History: P.A. 93-414 effective July 1, 1993; P.A. 94-185 redefined “mortgagee” to clarify the requirement that an assignee must agree to participate in the program, effective June 2, 1994; P.A. 08-176 redefined “mortgage”, “mortgagee”, “mortgagor” and “financial hardship due to circumstances beyond the mortgagor's control”, defined “foreclosure mediation program” and “periodic payments” and made technical changes throughout, effective July 1, 2008; P.A. 09-209 redefined “financial hardship due to circumstances beyond the mortgagor's control” in Subdiv. (7), effective July 1, 2009; P.A. 09-219 changed effective date of P.A. 09-209, S. 27, from July 1, 2009, to July 9, 2009, and applicable to applications for emergency mortgage assistance filed on and after July 1, 2008, effective July 9, 2009; P.A. 19-145 replaced “foreclosure mediation program” with “Ezequiel Santiago Foreclosure Mediation Program” and made a technical change, effective July 1, 2019; P.A. 21-44 redefined “aggregate family income”, “mortgage”, “mortgagor”, “housing expense” and “financial hardship due to circumstances beyond the mortgagor's control” and defined “lien”, “lienholder”, “homeowner” and “residential real property” in Subdivs. (11) to (14), respectively.
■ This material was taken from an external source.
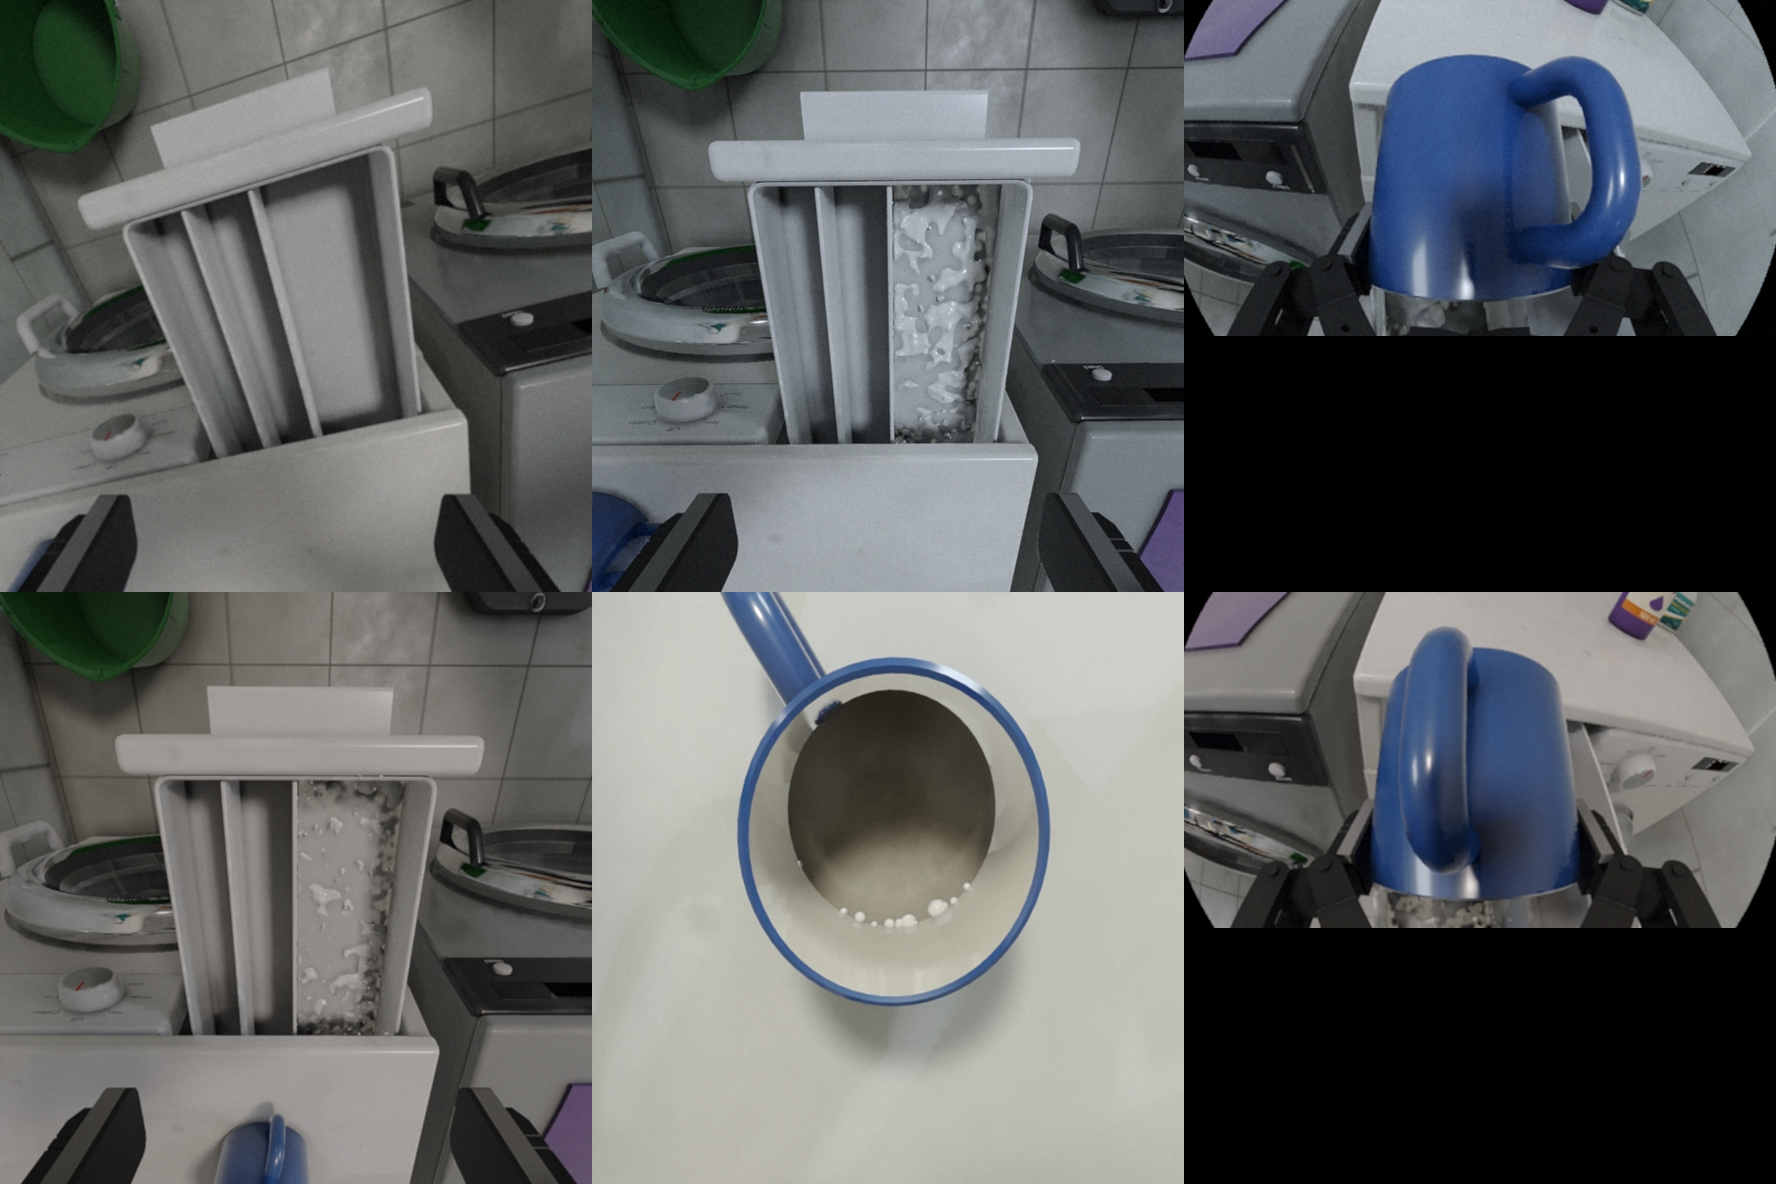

Sec. 8-265dd. Emergency mortgage assistance payment program. Emergency lien assistance payments. Foreclosure of eligible mortgage. (a) Not later than January 1, 1994, the authority shall establish, within available funds, a program to provide emergency mortgage assistance payments to homeowners who are mortgagors in accordance with the provisions of sections 8-265cc to 8-265kk, inclusive. On and after July 1, 2021, the program shall, within available funds, provide emergency lien assistance payments to homeowners in accordance with the provisions of said sections. Any necessary and related administrative and operational expenses incurred by the authority in implementing the program may be paid from funds made available for the program.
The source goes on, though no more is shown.